De Nederlandsche Bank (DNB) heeft laten onderzoeken wat de invoering van een unieke alias voor elk Nederlands betaalrekeningnummer oplevert. Het biedt administratieve voordelen bij het overstappen naar een andere bank. De kosten wegen echter niet op tegen de baten die gepaard gaan met zo’n wijziging. Vooral de kosten voor systeemswijzigingen van banken zijn naar verhouding erg hoog. Invoering van een alias alleen op Nederlands niveau is volgens DNB niet rendabel, een invoering op Europees niveau mogelijk wel.
Overstappen van de ene bank naar een andere bank is op zichzelf niet zo moeilijk. Daar kunnen bovendien verschillende redenen voor zijn, variërend van het kostenplaatje tot de maatschappelijke betrokkenheid van een bank. Er zijn in de afgelopen tien jaar goede slagen gemaakt door banken in de zin van het bieden van een overstapservice. Dat mes snijdt aan twee kanten, want consumenten kunnen misschien makkelijker vertrekken naar een andere bank maar dat geldt natuurlijk ook andersom. Er is één ding dat veel consumenten weerhoudt van overstappen en dat is afscheid nemen van het eigen rekeningnummer.
Politieke discussie
Veel mensen kunnen het nummer dat ze al jaren bezitten zonder problemen opdreunen. Door allerlei nieuwe en efficiënte betaalmethodes is de noodzaak van het uit het hoofd weten wellicht wat naar de achtergrond verschoven, maar vaak lijkt er toch sprake van een soort emotionele verbondenheid. Een vaak gemaakte vergelijking is die met het telefoonnummer. Een telefoonnummer kan alleen wél meegenomen worden als iemand van provider wisselt, een IBAN niet. Twee jaar terug stelden enkele politici uit de Tweede Kamer dit ter discussie. Dat leidde er uiteindelijk toe dat minister Hoekstra van Financiën DNB de opdracht gaf om te verkennen wat mogelijk was en wat de invoering van een alias voor het rekeningnummer zou kosten.
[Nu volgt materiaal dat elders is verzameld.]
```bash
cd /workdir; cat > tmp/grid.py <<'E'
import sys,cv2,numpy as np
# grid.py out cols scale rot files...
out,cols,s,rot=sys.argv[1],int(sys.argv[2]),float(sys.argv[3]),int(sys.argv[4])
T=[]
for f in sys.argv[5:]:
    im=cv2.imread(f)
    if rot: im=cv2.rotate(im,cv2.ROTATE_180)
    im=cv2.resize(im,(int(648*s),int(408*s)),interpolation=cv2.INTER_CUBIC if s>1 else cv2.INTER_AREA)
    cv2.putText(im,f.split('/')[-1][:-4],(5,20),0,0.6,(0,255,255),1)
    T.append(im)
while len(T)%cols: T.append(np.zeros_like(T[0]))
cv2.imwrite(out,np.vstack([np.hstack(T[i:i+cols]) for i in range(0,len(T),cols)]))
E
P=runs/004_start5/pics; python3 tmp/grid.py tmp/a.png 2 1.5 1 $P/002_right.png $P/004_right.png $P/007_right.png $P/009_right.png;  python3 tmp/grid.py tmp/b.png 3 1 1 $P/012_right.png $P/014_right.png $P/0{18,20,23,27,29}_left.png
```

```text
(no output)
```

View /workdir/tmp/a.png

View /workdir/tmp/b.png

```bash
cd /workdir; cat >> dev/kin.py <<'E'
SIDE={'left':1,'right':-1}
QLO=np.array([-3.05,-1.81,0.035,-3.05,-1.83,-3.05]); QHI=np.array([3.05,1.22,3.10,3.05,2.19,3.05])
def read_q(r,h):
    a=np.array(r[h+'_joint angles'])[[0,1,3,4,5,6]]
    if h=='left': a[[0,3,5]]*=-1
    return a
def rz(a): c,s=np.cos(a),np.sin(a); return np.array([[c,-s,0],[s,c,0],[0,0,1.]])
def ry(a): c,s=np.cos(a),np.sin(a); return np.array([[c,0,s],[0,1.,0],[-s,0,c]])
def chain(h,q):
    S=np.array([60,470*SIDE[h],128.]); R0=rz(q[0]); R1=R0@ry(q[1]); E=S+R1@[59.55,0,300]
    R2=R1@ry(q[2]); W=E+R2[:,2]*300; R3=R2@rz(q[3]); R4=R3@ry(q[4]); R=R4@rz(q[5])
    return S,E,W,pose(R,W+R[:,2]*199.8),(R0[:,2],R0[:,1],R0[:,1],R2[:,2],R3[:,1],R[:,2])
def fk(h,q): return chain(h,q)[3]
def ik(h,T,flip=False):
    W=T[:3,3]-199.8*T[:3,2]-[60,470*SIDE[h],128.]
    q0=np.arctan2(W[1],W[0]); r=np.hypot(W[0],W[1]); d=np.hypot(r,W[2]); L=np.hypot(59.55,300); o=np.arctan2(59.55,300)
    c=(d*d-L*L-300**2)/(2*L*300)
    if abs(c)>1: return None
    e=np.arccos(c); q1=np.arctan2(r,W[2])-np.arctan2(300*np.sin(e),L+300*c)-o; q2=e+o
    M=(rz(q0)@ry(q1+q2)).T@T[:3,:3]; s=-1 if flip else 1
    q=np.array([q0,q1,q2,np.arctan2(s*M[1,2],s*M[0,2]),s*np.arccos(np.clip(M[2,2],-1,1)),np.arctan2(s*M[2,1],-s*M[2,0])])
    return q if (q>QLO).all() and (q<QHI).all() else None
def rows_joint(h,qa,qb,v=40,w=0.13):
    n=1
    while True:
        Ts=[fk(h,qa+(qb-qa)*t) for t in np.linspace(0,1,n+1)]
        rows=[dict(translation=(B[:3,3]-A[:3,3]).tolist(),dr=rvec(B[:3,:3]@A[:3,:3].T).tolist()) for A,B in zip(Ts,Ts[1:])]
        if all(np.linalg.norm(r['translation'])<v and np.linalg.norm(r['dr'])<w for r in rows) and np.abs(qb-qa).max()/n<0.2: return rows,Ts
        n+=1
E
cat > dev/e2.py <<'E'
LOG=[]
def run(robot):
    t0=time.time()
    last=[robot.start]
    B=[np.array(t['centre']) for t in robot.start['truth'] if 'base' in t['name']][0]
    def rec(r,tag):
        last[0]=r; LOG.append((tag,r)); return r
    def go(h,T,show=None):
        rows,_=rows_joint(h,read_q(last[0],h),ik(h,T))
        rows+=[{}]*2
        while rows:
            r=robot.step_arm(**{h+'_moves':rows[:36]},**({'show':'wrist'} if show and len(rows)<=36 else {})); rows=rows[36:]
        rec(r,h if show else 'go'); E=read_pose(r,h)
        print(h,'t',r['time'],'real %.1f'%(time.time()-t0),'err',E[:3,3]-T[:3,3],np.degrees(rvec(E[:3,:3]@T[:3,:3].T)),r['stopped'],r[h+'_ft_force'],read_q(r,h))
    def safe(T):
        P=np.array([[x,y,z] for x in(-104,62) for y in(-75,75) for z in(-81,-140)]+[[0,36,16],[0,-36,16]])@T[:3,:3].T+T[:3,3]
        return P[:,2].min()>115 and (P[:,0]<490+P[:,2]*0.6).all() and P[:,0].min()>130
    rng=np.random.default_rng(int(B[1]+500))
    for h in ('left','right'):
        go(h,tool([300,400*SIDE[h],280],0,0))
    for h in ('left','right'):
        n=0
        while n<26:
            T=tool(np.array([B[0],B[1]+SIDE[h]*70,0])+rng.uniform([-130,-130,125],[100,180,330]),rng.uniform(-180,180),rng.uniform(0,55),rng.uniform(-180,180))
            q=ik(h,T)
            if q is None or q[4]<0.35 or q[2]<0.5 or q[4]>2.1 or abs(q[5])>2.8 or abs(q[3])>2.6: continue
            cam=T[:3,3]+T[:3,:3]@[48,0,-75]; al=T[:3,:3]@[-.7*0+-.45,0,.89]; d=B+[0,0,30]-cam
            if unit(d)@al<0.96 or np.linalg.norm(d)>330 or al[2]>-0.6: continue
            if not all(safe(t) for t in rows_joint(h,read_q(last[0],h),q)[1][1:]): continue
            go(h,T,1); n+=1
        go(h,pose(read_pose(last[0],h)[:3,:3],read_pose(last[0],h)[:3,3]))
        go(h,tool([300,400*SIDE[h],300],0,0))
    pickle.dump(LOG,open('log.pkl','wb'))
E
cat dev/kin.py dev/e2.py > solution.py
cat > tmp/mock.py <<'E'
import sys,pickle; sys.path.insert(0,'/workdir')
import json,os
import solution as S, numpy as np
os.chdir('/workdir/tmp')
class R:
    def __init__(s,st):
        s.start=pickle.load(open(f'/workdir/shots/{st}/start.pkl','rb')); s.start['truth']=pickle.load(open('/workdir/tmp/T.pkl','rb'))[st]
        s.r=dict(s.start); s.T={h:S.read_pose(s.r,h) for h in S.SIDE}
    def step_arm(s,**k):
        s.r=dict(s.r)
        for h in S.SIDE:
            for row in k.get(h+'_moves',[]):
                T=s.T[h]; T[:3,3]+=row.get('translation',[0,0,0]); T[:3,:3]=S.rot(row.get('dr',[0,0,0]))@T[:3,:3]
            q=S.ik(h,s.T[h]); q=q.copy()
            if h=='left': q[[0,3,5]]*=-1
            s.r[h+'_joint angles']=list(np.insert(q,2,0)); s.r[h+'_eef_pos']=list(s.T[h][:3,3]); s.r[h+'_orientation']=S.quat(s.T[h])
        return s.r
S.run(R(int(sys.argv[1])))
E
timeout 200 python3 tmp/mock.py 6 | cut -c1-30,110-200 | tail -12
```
In de basis is het technisch prima mogelijk om een unieke alias te koppelen aan een betaalrekeningnummer. Mocht iemand willen overstappen, dan verandert weliswaar het onderhangende rekeningnummer maar blijft de alias gelijk. Het zou minder administratie vergen bij een overstap, dat staat volgens DNB buiten kijf. Er zijn echter een aantal grote mitsen en maren.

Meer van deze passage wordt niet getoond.